TOPIC:  What are topological spaces $\ (X\ T)\ $ which are topologically uniquely characterized by monoid $\ \text{End}(X\ T)\,?$

In other words, given an abstract monoid $\ M,\ $ can we recover topological space $\ (X\ T)\ $ uniquely (if at all) so that $\ M\ $ and $\ \text{End}(X\ T)\ $ are isomorphic (as abstract algebraic monoids).

In this answer, let me provide some tools.

Let $\ \mathbf M:=(M\ \circ\ J)\ $ be an arbitrary monoid. Let $$ C\ :=\ \{c\in M:\ \forall_{f\in M}\ c\circ f=c\} $$

If $\ \mathbf M\ $ were isomorphic to $\ \text{End}(X\ T)\ $ then $\ C\ $ and $\ X\ $ would be in a canonical 1-1 correspondence as mentioned by @YCor in a comment to Dominic's real-question. This is the basic starting tool.

Next, let's discuss the next tool, the idempotents $\ i\in\mathcal I\subseteq M,\ $ where

$$ \mathcal I\ :=\ \{i\in M:\ i\circ i=i\} $$

For instance, the unit $\ J\in M\ $ and constants $\ c\in C\ $ are all idempotents.

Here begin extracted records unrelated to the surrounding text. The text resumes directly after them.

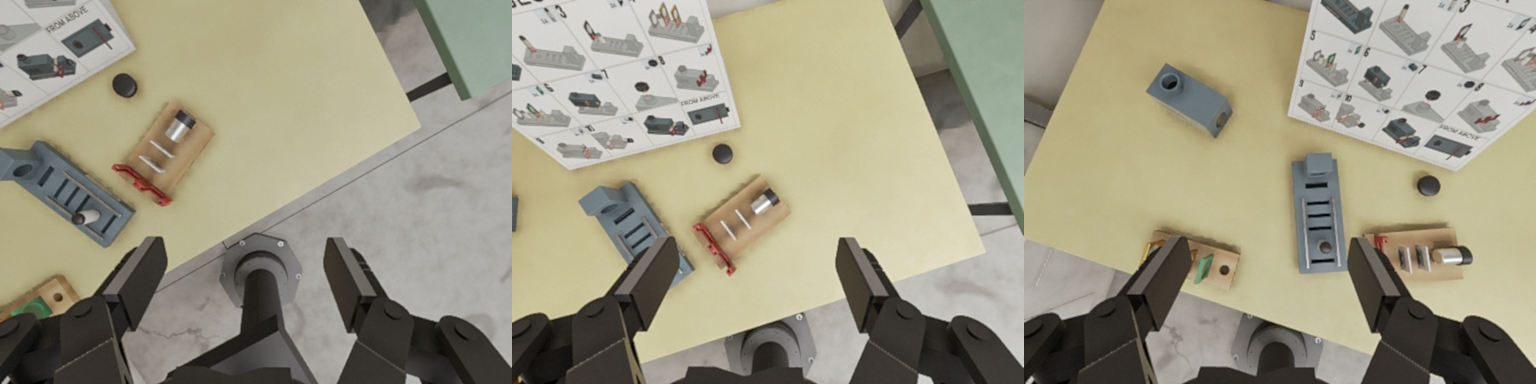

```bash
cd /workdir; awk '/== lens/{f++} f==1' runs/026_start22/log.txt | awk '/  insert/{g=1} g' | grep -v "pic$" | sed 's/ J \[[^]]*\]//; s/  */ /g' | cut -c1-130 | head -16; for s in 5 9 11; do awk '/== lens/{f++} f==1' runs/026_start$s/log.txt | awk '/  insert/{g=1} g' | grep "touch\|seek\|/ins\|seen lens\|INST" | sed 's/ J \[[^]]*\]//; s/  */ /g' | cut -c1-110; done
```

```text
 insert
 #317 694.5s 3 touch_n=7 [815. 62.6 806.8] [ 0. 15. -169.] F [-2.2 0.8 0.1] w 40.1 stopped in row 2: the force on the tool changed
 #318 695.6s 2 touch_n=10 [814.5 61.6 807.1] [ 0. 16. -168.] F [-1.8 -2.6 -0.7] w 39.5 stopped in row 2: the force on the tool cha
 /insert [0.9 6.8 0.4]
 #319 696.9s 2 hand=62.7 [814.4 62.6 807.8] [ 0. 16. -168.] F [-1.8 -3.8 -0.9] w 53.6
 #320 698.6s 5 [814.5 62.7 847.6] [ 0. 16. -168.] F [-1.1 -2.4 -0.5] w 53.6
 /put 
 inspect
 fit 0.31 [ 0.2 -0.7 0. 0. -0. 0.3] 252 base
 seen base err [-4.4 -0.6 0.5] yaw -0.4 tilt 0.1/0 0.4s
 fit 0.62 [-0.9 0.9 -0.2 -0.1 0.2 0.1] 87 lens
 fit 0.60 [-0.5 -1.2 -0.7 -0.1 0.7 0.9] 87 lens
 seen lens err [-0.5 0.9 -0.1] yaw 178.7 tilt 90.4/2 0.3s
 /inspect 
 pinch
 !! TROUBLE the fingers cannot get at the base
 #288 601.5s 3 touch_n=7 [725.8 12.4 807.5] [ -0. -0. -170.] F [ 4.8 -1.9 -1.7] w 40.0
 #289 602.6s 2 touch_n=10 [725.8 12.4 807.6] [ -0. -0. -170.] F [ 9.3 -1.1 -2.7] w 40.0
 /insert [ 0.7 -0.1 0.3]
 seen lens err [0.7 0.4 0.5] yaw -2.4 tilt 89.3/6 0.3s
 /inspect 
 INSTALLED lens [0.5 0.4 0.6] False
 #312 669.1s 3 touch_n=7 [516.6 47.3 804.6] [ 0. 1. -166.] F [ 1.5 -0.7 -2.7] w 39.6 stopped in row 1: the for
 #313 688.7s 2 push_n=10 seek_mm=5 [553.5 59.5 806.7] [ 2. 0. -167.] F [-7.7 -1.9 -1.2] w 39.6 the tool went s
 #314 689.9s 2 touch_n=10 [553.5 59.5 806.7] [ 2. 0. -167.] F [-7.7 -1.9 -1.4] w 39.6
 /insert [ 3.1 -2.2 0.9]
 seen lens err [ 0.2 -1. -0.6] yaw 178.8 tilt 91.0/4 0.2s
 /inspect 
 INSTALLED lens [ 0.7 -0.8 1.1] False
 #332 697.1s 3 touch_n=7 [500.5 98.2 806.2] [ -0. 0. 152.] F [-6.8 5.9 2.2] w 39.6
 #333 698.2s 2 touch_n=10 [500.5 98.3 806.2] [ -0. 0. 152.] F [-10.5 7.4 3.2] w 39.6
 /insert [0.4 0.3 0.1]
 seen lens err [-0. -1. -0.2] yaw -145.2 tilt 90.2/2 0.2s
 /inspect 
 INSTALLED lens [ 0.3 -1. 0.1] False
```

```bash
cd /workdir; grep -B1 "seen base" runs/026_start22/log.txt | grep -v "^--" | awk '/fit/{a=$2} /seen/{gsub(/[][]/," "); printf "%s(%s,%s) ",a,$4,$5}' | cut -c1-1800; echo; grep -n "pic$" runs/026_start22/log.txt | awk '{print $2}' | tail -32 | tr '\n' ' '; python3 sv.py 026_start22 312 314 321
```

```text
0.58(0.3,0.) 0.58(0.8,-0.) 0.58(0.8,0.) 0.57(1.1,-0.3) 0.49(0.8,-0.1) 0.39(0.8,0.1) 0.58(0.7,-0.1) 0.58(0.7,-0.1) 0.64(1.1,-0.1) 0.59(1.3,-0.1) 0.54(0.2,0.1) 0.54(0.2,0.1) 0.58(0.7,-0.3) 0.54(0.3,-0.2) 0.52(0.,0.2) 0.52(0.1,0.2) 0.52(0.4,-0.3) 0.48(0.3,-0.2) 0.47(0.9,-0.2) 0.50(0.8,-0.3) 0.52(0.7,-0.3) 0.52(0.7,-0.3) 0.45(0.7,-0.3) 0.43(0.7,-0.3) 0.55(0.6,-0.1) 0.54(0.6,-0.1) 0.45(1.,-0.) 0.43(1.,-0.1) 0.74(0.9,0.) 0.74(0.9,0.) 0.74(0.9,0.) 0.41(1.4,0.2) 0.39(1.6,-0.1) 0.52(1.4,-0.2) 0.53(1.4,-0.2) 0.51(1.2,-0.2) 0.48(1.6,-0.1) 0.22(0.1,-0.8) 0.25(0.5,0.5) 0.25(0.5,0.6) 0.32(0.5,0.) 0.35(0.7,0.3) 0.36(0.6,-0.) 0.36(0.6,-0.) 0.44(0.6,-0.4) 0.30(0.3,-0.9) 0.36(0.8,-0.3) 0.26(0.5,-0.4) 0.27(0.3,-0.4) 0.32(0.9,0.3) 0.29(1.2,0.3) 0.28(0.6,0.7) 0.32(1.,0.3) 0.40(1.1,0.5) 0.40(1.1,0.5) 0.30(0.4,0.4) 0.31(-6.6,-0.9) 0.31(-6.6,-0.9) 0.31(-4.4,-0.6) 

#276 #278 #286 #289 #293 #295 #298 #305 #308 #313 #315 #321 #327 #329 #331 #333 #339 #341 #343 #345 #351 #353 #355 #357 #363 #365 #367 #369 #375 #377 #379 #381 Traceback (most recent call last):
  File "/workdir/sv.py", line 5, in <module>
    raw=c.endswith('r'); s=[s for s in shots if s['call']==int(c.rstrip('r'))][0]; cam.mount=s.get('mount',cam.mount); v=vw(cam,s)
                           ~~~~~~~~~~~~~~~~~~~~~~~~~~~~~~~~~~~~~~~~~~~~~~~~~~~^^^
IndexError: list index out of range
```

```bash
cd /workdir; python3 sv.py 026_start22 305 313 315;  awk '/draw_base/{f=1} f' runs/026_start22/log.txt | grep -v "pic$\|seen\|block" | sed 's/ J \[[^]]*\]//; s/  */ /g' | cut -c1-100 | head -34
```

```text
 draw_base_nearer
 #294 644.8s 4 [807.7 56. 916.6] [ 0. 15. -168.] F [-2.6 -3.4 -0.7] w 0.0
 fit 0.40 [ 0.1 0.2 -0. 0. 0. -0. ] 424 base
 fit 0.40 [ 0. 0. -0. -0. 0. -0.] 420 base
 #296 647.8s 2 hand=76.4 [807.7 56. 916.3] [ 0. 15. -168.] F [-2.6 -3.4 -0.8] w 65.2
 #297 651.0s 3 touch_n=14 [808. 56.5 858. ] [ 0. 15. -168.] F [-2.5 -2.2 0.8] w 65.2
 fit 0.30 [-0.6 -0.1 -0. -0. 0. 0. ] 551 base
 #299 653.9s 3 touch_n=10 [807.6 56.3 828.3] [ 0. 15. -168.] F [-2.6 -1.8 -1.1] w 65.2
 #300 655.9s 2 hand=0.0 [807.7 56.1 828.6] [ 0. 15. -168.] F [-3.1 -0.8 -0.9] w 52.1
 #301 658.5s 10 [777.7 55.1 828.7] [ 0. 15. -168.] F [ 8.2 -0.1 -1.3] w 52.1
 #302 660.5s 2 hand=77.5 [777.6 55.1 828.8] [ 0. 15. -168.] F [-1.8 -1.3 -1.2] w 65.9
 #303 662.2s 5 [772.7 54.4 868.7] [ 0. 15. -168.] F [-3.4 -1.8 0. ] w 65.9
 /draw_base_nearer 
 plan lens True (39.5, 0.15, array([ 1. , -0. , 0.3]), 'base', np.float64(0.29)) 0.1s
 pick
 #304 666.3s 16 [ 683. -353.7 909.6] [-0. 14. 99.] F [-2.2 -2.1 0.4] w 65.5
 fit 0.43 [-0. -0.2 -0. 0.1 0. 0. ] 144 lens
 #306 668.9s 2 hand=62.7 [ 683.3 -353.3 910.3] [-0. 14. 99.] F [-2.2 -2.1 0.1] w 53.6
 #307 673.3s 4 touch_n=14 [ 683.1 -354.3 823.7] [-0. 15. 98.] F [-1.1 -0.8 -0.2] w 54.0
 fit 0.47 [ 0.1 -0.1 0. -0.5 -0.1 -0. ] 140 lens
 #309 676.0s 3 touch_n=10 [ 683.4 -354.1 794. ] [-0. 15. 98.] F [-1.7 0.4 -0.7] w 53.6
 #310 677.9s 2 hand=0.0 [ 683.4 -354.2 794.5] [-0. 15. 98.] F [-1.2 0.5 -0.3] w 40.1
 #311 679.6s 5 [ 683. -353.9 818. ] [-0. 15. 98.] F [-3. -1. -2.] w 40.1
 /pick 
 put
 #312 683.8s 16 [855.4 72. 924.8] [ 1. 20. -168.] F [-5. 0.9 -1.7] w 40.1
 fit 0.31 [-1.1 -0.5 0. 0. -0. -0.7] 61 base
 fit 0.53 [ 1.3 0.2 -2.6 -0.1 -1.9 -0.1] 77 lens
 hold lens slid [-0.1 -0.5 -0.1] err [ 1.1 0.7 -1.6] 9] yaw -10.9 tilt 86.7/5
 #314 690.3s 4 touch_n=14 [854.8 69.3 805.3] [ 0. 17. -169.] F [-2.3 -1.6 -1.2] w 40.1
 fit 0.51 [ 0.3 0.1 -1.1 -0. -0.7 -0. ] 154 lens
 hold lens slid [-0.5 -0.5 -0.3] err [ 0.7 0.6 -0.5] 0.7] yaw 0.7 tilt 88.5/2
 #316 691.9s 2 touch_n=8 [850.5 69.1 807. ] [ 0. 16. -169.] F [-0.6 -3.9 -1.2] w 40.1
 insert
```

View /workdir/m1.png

Definition $$ \forall_{i\ j\,\in\mathcal I}\quad (\,i\subseteq j\ \Leftarrow:\Rightarrow\ j\circ i=i\,) $$

It follows that:

  • $\ \forall_{i\in\mathcal I}\quad i\subseteq i;$

  • $\ \forall_{i\ j\ k\in\mathcal I}\quad( (i\subseteq j\ \text{and}\ j\subseteq k)\ \Rightarrow i\subseteq k) $

  • $\ \forall_{i\in\mathcal I}\, \forall_{j\in C}\quad (\ i\subseteq j\ \Rightarrow\ j=i\ ) $

Topological idempotents $\ i:X\to X\ $ are closely related to Karol Borsuk's retractions; such idempotent $\ i\ $ retract $\ X\ $ retracts $\ X\ $ onto $\ i(X)\subseteq X. $

By Bourbaki theorem, $\ (X\ T)\ $ is Hausdorff $\ \Leftrightarrow\ \Delta_X:=\{(x\ x):x\in X\ $ is closed in $\ X\times X.$ It follows that for Hausdorff spaces the said retract $\ i(X)\ $ is closed in $\ X.\ $ Indeed, $$ i(X)\ :=\ \{x:\ i(x)=x\}\ = \ (i\triangle \text{Id}_X)^{-1}(\Delta_X) $$ for diagonal product function $\ i\triangle \text{Id}_X : X\to X\times X.$

Great!. (This is obviously useful for Hausdorff spaces).

Let $\ \pi:\mathcal I\to 2^C\ $ be defined by

$$ \forall_{i\in\mathcal I}\quad \pi(i)\ := \ \{c\in C:\ i\circ c = c\} $$

This is how idempotents of $\ \mathbf M\ $ point to the respective subsets of $\ X;\ $ or to closed subsets in the Hausdorff case -- I mean pointing to $\ \pi(i).$

Theorem

  • $\ \forall_{i\ j\in\mathcal I}\quad(\,i\subseteq j \ \Rightarrow \pi(i)\subseteq\pi(j)\, ) $
  • $\ \forall_{i\ j\in\mathcal I}\quad(\,(i\subseteq j \ \text{and}\ j\subseteq i) \ \Rightarrow\ \pi(i)=\pi(j)\, ) $
  • $\ \forall_{i\in\mathcal I}\quad (\, i\in C \ \Leftrightarrow\ \pi(i)=\{i\} $

Another tool, the uc-morphisms and nuc-morphims, was mentioned in my answer to Dominic's-real-question. In topological language, if $\ i\ $ is a topological idempotent then $\ I(X)\ $ has or has not fpp when $\ i\ $ is an uc-morphism or nuc-morphism respectively.

These tools may serve as a starting point to a discussion of specific topological spaces or their classes.